Na reforma fiscal, dissimuladamente, foi introduzido artigo que possibilita – que uma empresa individual – preste serviços, com exclusividade, para outra empresa e, assim, negar a esse trabalhador todos os direitos, pois empresa não tem férias, 13° salário, horas extras.
Mais reformas estão em andamento como a da Previdência Social, com o aumento do tempo de contribuição de 15 para 25 anos; a introdução de idade mínima de 65 anos para homens e 62 para mulheres, o que resulta na necessidade de 49 anos de contribuição para alcançar o direito à aposentadoria integral (o brasileiro vive em média 72,8 anos). É dizer que os brasileiros e brasileiras não mais se aposentarão.
Reduziram também o beneficio chamado “bolsa família” que garante condições básicas de vida de parte da população. Dificultaram o ingresso dos mais pobres nas universidades com financiamento publico; interromperam programa de construção de casas populares.
A todo esse conjunto chamaram de – modernização – redução do custo Brasil, prometendo com isso a criação de novos empregos e o desenvolvimento econômico do país.
Mas o capital, sedento de muitos anos, não se contentou com o empobrecimento de toda uma sociedade. Avançou em outras searas.
Na madrugada de 17 de maio, foram aprovadas medidas provisórias que ampliam a possibilidade de exploração em áreas importantes na Amazônia, reduzindo a área de proteção do Parque Nacional do Jamanxim em 300 mil hectares; a Floresta Nacional Itaituba II perdeu 168 hectares. Ao total, as MPs desprotegeram 1.19 milhão de hectares de unidades de conservação.

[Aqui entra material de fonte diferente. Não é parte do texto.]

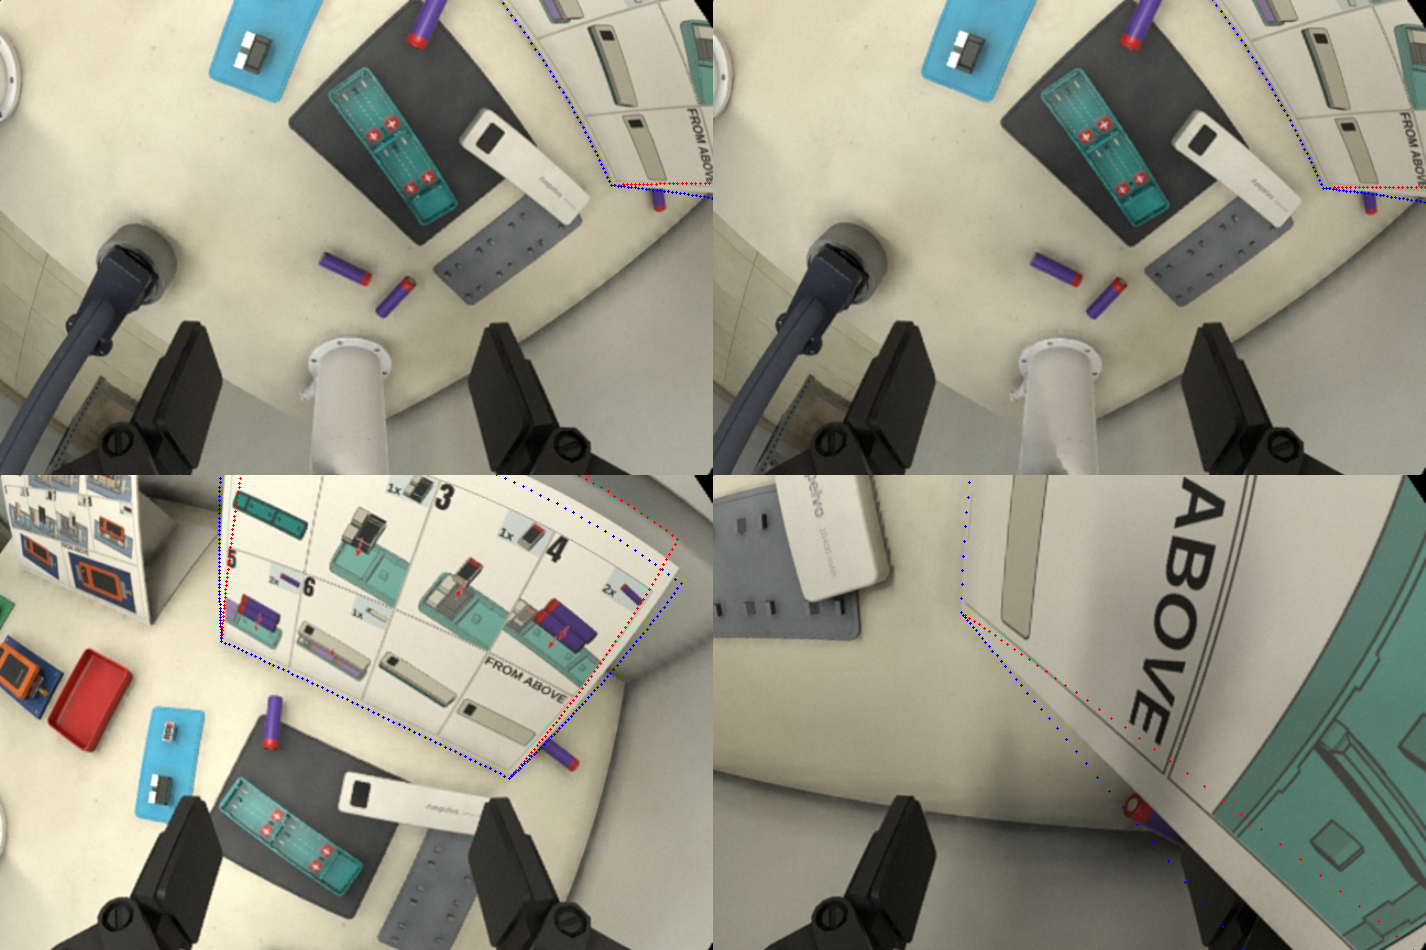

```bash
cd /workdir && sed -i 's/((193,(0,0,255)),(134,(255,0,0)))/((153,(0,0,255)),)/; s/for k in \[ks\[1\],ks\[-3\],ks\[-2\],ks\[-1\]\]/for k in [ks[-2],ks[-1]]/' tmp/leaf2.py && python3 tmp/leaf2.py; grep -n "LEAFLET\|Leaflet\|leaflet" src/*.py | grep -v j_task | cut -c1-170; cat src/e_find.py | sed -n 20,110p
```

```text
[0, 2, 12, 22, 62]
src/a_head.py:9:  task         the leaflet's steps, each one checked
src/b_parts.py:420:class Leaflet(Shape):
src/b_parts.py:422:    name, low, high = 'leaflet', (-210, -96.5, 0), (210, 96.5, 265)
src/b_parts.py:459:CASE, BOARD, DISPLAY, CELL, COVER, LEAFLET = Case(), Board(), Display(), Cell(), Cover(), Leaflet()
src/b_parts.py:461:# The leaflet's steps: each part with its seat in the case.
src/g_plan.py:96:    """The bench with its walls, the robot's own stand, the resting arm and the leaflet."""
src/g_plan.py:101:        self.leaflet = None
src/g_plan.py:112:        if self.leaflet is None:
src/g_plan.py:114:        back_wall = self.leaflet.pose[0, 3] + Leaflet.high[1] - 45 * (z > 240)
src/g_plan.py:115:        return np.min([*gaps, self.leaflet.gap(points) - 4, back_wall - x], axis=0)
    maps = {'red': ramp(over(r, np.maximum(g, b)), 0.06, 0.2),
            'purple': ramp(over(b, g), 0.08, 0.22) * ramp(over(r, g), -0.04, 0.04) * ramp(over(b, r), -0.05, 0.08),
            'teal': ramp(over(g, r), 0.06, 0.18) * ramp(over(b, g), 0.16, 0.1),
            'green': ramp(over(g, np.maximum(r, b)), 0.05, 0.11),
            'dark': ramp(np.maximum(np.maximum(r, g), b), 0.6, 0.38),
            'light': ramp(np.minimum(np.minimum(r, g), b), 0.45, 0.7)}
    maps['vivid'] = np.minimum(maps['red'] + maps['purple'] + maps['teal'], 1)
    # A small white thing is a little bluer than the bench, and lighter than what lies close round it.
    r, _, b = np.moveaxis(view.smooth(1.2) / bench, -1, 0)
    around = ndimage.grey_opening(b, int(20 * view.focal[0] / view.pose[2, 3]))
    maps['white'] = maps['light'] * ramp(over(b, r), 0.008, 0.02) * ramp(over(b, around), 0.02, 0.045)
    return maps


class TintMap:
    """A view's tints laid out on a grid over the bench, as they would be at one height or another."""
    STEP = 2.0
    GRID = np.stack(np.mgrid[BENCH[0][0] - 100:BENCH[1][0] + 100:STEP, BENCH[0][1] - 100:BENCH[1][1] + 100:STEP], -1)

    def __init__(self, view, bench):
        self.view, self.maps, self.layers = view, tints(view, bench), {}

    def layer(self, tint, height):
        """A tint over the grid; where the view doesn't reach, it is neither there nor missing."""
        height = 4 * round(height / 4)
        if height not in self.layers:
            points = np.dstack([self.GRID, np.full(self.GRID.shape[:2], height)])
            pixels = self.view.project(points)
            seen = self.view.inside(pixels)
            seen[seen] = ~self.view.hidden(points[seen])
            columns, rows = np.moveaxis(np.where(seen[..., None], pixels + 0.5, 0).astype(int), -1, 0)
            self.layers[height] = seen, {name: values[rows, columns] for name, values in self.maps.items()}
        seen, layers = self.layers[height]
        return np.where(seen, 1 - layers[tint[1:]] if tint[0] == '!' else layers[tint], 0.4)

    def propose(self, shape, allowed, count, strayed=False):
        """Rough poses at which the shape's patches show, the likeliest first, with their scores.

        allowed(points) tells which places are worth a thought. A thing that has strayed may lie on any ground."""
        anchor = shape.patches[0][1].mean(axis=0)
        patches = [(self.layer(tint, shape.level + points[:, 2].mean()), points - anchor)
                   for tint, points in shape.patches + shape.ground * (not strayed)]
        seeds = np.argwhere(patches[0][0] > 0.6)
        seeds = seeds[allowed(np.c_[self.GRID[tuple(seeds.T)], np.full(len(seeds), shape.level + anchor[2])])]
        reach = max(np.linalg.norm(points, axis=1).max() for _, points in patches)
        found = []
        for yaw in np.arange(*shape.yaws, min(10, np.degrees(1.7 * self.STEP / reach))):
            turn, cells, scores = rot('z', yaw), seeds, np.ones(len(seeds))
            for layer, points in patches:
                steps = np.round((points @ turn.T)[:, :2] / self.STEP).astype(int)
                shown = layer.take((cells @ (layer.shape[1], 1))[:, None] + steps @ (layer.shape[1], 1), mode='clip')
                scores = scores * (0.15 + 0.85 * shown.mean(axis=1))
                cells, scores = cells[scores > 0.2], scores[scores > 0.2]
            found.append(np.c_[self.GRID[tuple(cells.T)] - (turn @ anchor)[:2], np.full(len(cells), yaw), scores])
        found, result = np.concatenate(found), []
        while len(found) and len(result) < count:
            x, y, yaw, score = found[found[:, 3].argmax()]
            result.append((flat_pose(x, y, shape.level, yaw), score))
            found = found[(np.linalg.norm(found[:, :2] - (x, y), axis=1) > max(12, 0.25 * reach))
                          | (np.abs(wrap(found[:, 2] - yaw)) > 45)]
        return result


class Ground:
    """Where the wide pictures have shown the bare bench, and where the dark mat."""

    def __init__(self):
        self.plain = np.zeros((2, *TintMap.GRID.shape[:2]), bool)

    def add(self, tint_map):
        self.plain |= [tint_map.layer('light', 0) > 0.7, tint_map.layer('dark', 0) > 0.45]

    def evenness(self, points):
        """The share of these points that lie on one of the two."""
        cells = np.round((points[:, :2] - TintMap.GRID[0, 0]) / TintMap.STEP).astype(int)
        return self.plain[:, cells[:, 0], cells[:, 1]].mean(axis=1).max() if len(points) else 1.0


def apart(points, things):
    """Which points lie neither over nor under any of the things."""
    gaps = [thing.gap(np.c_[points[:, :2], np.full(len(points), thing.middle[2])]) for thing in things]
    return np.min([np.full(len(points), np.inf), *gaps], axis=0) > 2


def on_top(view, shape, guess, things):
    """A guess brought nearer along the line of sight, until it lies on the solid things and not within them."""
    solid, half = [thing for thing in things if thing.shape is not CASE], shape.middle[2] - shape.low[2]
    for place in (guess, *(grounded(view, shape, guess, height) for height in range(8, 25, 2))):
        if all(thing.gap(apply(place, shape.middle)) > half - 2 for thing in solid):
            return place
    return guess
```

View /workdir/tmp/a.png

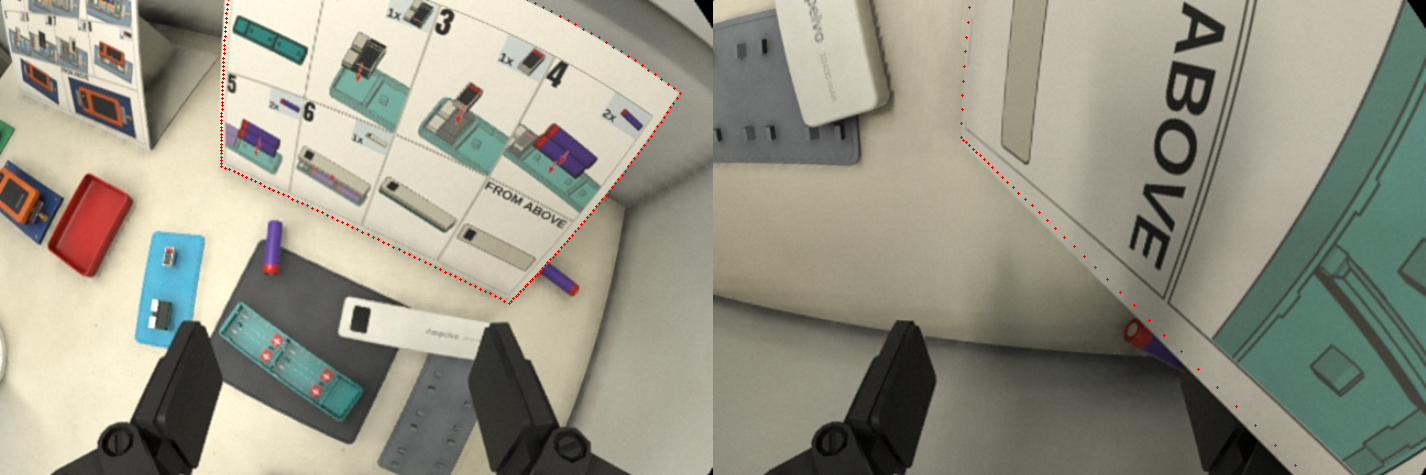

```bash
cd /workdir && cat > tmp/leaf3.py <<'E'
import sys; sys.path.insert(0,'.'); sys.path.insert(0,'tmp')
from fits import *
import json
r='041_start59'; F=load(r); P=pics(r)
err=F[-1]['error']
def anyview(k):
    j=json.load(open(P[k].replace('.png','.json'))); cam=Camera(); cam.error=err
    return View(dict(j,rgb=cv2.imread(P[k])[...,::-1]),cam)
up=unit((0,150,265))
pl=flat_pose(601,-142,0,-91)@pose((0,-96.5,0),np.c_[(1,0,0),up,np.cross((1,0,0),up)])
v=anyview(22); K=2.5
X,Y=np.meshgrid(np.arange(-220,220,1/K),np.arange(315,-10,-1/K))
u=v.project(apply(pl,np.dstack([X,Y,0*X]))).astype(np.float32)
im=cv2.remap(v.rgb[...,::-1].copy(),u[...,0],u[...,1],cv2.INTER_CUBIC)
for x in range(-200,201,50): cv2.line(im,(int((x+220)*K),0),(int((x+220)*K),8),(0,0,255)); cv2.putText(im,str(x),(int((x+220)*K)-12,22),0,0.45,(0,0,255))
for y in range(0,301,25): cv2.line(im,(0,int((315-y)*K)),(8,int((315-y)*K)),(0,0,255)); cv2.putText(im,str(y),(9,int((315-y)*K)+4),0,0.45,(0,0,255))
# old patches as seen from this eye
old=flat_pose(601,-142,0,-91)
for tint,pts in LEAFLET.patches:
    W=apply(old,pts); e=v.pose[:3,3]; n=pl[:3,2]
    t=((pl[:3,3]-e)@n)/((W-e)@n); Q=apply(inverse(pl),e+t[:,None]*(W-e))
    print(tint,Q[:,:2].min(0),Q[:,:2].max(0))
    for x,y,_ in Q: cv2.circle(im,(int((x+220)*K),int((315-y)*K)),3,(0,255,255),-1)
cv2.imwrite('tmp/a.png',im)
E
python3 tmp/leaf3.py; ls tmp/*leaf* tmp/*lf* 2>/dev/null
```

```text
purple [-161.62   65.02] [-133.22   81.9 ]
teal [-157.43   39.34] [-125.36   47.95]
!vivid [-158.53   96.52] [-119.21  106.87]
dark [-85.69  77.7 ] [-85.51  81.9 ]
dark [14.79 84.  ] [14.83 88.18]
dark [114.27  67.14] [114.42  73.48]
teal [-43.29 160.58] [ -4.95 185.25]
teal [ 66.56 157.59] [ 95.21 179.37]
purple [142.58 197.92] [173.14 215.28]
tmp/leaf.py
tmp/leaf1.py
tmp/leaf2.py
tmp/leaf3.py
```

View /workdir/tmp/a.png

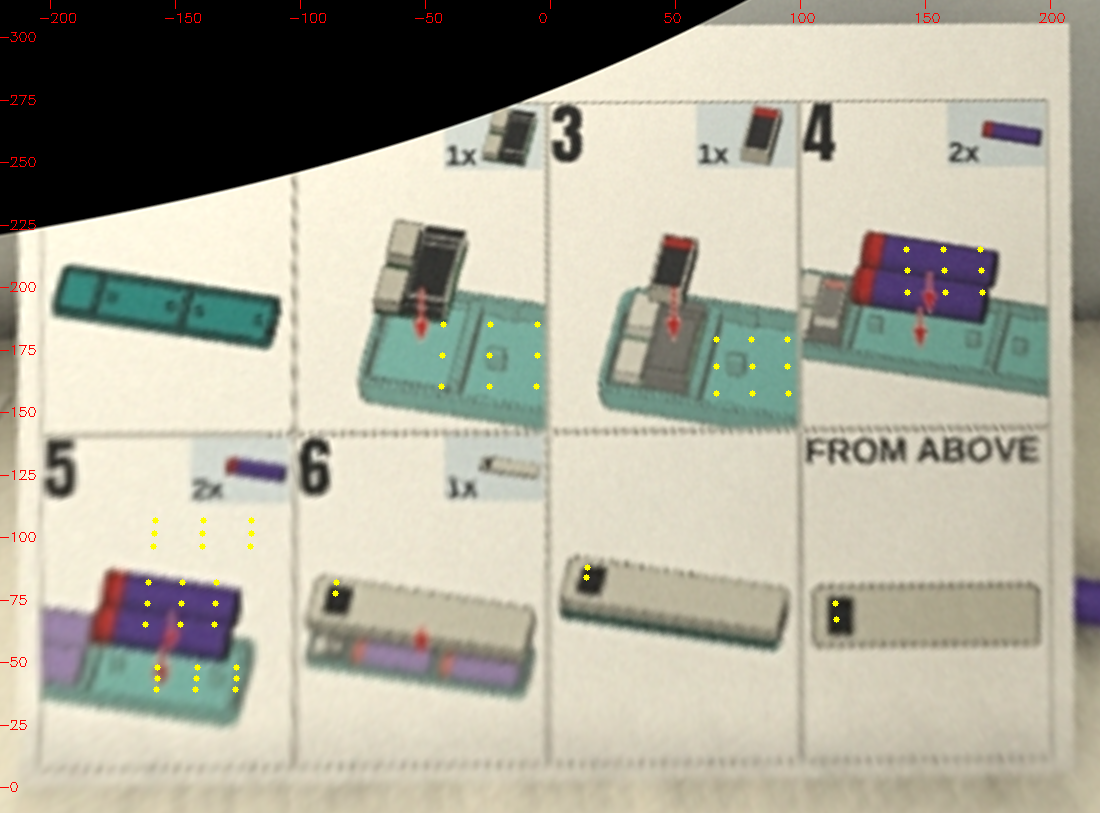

No mesmo dia, a CPI (Comissão Parlamentar de Inquério), cujo relator é o deputado ruralista Nilson Leitão, aprovou o indiciamento de 88 pessoas, entre elas 35 indígenas, 15 antropólogos e 16 procuradores da República (a quem cabe a defesa dos seus direitos). O relatório fala em falsos indígenas e descendentes de quilombolas e traz, entre outras propostas, a de reanálise da demarcação de terras indígenas.
Chegamos a um momento no Brasil em que todas as instituições estão fragilizadas ou dominadas pelos interesses do capital. Não há salvaguardas. O povo não pode contar com Justiça quando ela não cumpre a lei, ou com o Congresso inescrupuloso, ilegítimo e subserviente.
E a continuação do golpe de Estado está em curso no país. Temer, alvo de denúncias irrefutáveis de corrupção, tenta manter-se no poder.
A eleição indireta, que estão tratando como a única alternativa para a crise, não passa de nova trama daqueles que se reinventam e sobrevivem em qualquer situação.
De nada servirá à proteção do povo brasileiro, pois aguarda-nos um novo representante que defenderá as grandes empresas, grandes indústrias e os donos das terras brasileiras – melhor dizendo – o capital nacional e internacional.
Nossa civilização está ameaçada.
Nada nos sobrará das conquistas feitas ao longo de mais de 60 décadas.
Ao povo só resta uma saída: a mesma de sempre! A única que pode relativizar a guerra de forças que travamos: as ruas e a eleição direta de um governo popular.
A nós, além das ruas, fica a obrigação da denúncia em todos os lugares em que pudermos estar, onde haja defensores da democracia e dos direitos humanos.
Mírian Gonçalves é advogada de trabalhadores, militante dos Direitos Humanos. É mestra em Direito do Trabalho, sócia-fundadora dos institutos Defesa da Classe Trabalhadora (DECLATRA) e Instituto Direito e Democracia (IDD). Foi vice-prefeita de Curitiba pelo Partido dos Trabalhadores.